Nothing happened…
Her heart steadied. She would carry on as before. What to do today? Life felt strangely empty. All her tomorrows stretched out before her now and it was odd that she could think of nothing that she wanted to do with them. She realized that so many of her activities had been shared with Nat in the past. They had particularly enjoyed riding out together. A summer morning like this was made for a gallop on the Yorkshire fells. Except that she would be going out on her own in future.
She found a clean gown folded in the wardrobe and struggled to put it on, bundling her hair up with a ribbon.
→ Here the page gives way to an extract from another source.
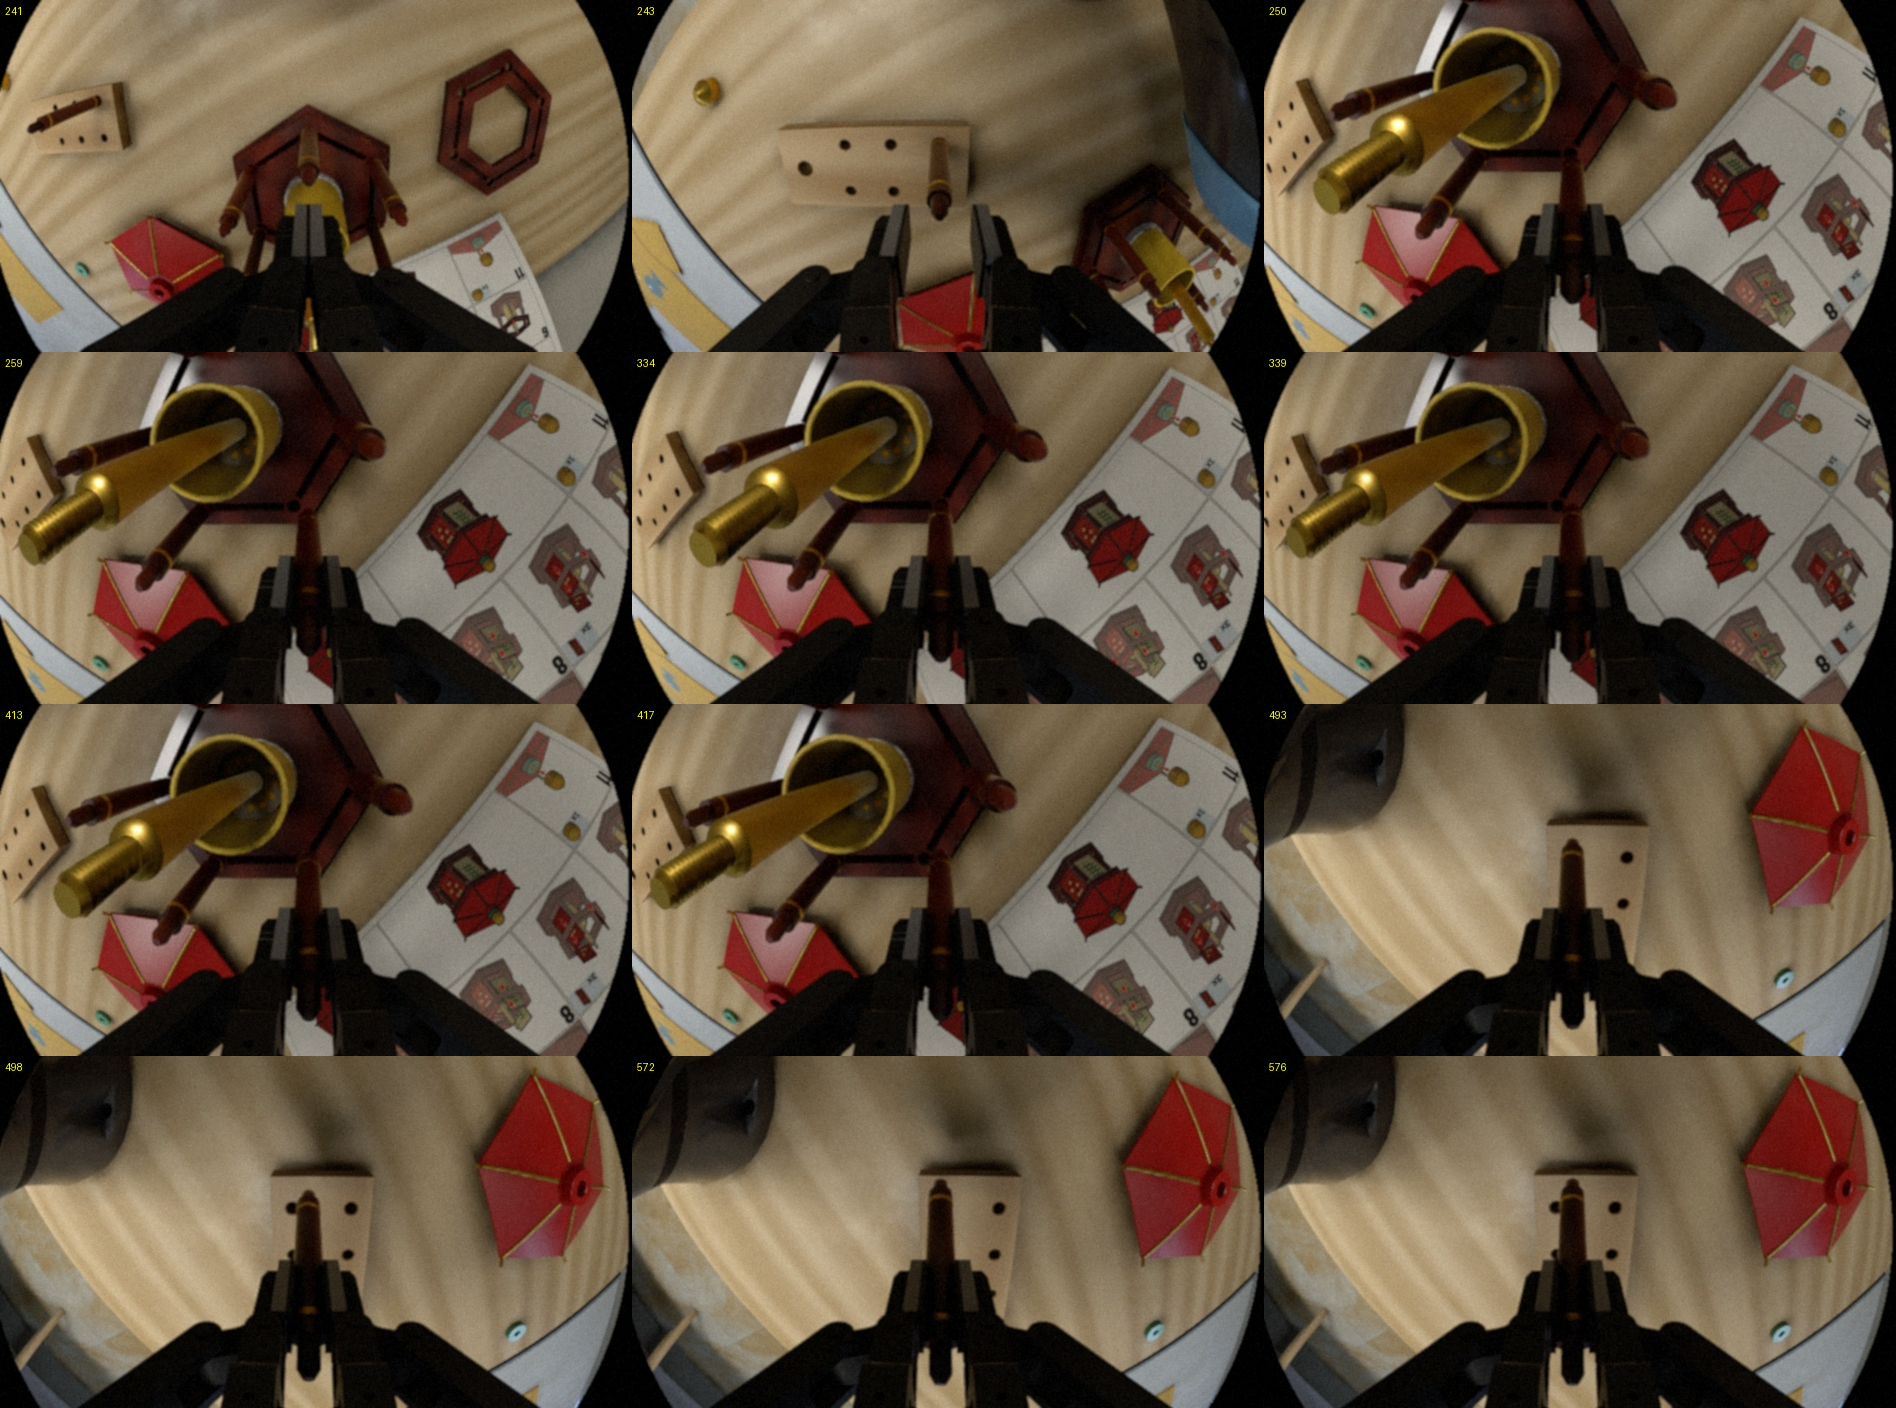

When she threw back the curtains the sunshine was bright and hot, pouring into the room and showing up the dust and cobwebs. Something had to be done about Fortune Hall, Lizzie thought. It was going to rack and ruin whilst Monty grasped after people’s money and spent it all on drink. Soon-in two months time, in fact-he would be entitled to enforce the Dames’ Tax and to take half the dowry of any heiress left in the village who had not wed. That included her, of course. She was the only heiress left, apart from Flora Minchin and Mary Wheeler. Monty’s money-grubbing ways really had to be stopped once and for all, Lizzie thought. She knew that Laura Anstruther had instructed her lawyers to start working on the case the previous year. She needed to talk to Laura and see what they could do about Monty. She would go to the Old Palace after she had scraped together some breakfast. She could see Laura and Lydia, too, and inquire after their health, for both were advanced in their pregnancy now. And she need have no fear that her friends would suspect that anything was wrong with her because all was settled.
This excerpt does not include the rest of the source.